O que combinar e como aproveitar reuniões para aproximar famílias e escola
Alinhamento entre equipe pedagógica e gestora e pais, mães e responsáveis é fundamental para estabelecer parceria de sucesso na educação de crianças e jovens e promover convívio das famílias na escola
por Maria Victória Oliveira 6 de setembro de 2023
Já imaginou uma reunião escolar acompanhada de chá, lanche, yoga e um espaço para que as famílias façam artesanato junto com seus filhos? Essas foram algumas das estratégias que a Secretaria Municipal de Educação de Vargeão, em Santa Catarina, implementou para engajar pais, mães e responsáveis, tornando as reuniões escolares mais produtivas e significativas.

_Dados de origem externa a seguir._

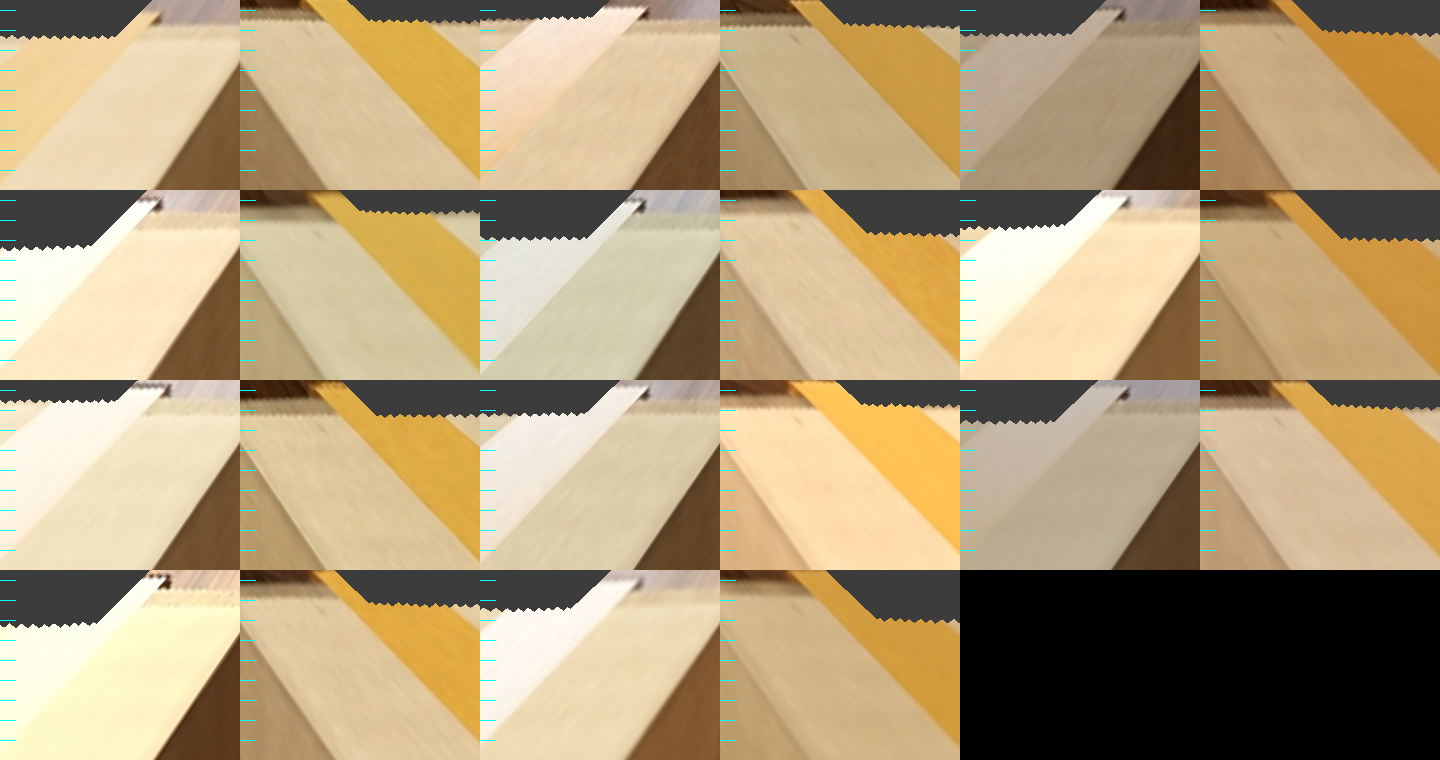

O projeto “Famílias que Cuidam”, que integra essas ações, foi concebido a partir de uma iniciativa voltada ao cuidado socioemocional de educadores e estudantes. “Depois da pandemia, percebemos que não era suficiente desenvolver esse projeto socioemocional apenas no ambiente escolar. Notamos que a saúde mental precisava ultrapassar os muros da escola, e foi aí que criamos o Famílias que Cuidam, que incentiva o desenvolvimento de filhos emocionalmente saudáveis, já que a família é o primeiro ambiente facilitador do desenvolvimento socioemocional”, explica Pricila Tobias, psicóloga escolar.
Carmem Raymundi, secretária de educação, comenta que o pós-pandemia também acendeu um alerta de que seria necessário cativar novamente os pais, mães e responsáveis e conquistar sua confiança para que fossem verdadeiros parceiros da escola na tarefa de ensinar. Pesquisas realizadas pela rede muncipal com estudantes e seus responsáveis revelaram que muitas crianças raramente brincavam com suas famílias. Diante disso, a equipe gestora decidiu transformar as reuniões escolares em momentos de qualidade e conexão.
Dentre as atividades já promovidas, destacam-se: yoga, bingo, entrega personalizada de boletins, oficinas de arte, ações de cidadania, sessões de cinema, feiras de livros, palestras e discussões sobre temas relevantes para as famílias, e até mesmo momentos tradicionais da região, como a “mateada”.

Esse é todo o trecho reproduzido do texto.